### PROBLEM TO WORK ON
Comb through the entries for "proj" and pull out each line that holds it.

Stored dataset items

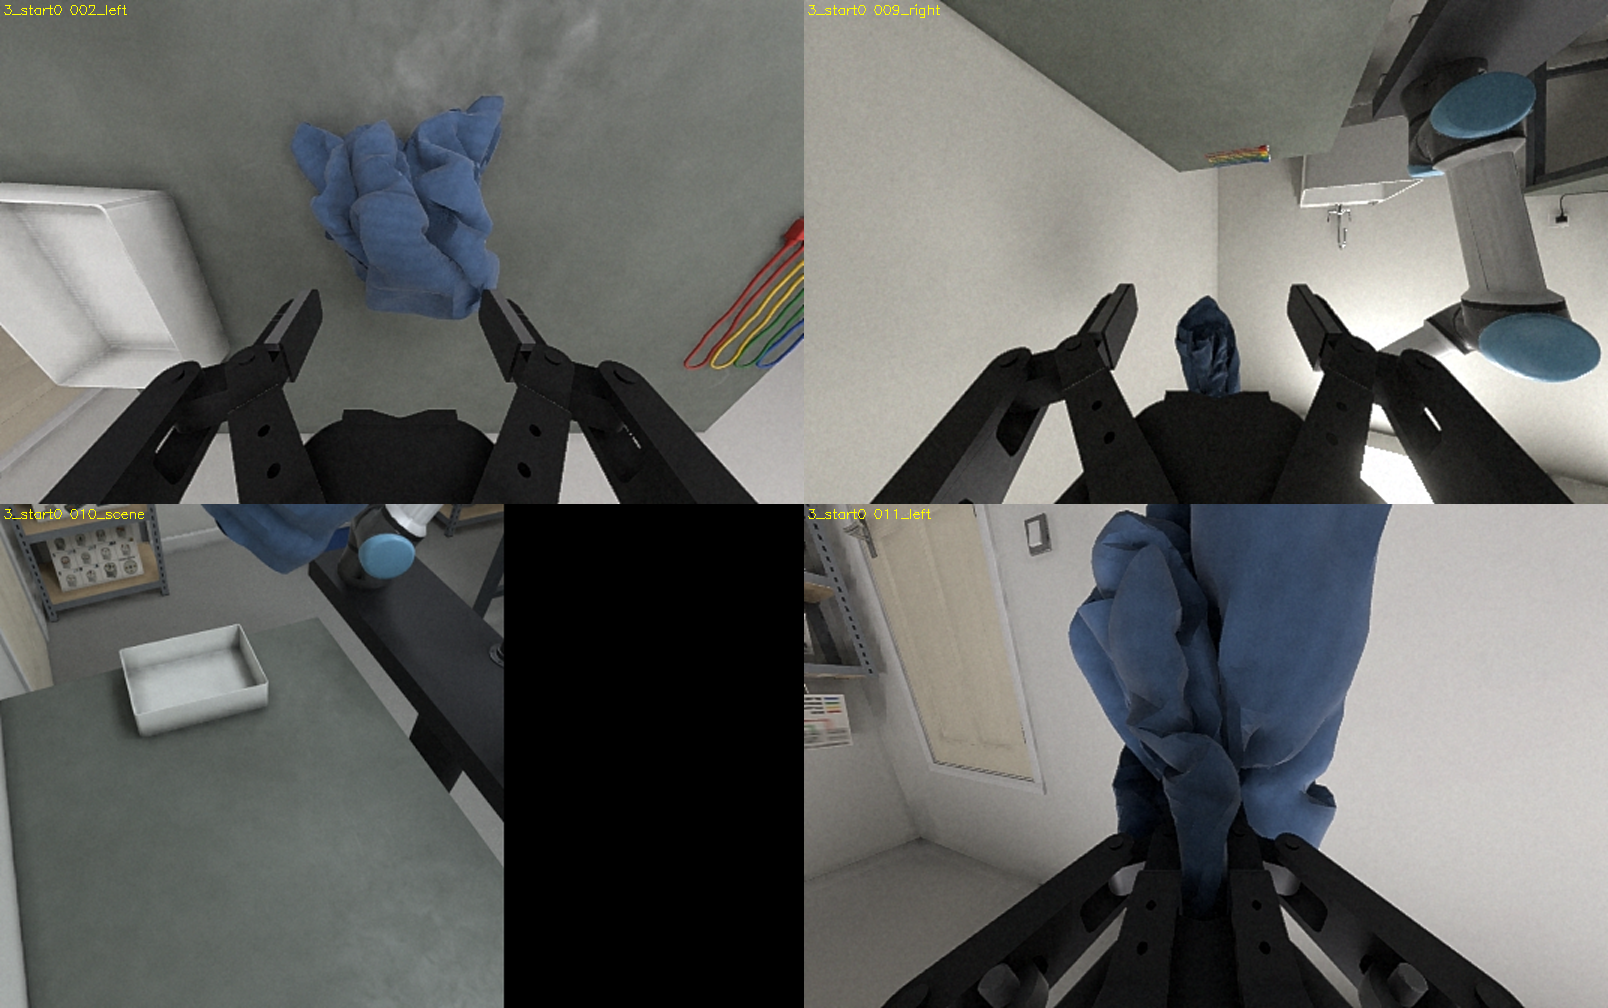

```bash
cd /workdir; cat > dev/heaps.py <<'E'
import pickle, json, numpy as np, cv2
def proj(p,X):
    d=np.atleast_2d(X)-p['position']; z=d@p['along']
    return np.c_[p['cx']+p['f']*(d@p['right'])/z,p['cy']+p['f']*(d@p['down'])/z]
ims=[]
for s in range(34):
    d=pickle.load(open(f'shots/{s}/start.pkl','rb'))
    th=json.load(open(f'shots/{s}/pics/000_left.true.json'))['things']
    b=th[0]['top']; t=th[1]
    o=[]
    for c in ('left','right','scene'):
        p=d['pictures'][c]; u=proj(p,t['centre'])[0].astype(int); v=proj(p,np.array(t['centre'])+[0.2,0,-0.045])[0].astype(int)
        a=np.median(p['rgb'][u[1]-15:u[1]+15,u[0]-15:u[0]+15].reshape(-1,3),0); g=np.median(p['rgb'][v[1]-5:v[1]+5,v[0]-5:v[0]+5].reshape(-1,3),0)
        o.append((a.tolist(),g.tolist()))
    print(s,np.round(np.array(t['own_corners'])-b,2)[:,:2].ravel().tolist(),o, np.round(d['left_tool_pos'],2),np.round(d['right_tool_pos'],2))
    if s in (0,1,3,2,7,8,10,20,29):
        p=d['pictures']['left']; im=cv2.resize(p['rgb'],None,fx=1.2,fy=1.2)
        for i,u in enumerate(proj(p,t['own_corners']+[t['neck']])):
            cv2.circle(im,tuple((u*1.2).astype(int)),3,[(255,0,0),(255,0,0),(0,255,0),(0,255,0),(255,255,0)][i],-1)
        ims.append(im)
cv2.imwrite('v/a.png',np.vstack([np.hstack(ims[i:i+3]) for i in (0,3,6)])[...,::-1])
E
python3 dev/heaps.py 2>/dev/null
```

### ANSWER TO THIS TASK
def proj(p,X):
        p=d['pictures'][c]; u=proj(p,t['centre'])[0].astype(int); v=proj(p,np.array(t['centre'])+[0.2,0,-0.045])[0].astype(int)
        for i,u in enumerate(proj(p,t['own_corners']+[t['neck']])):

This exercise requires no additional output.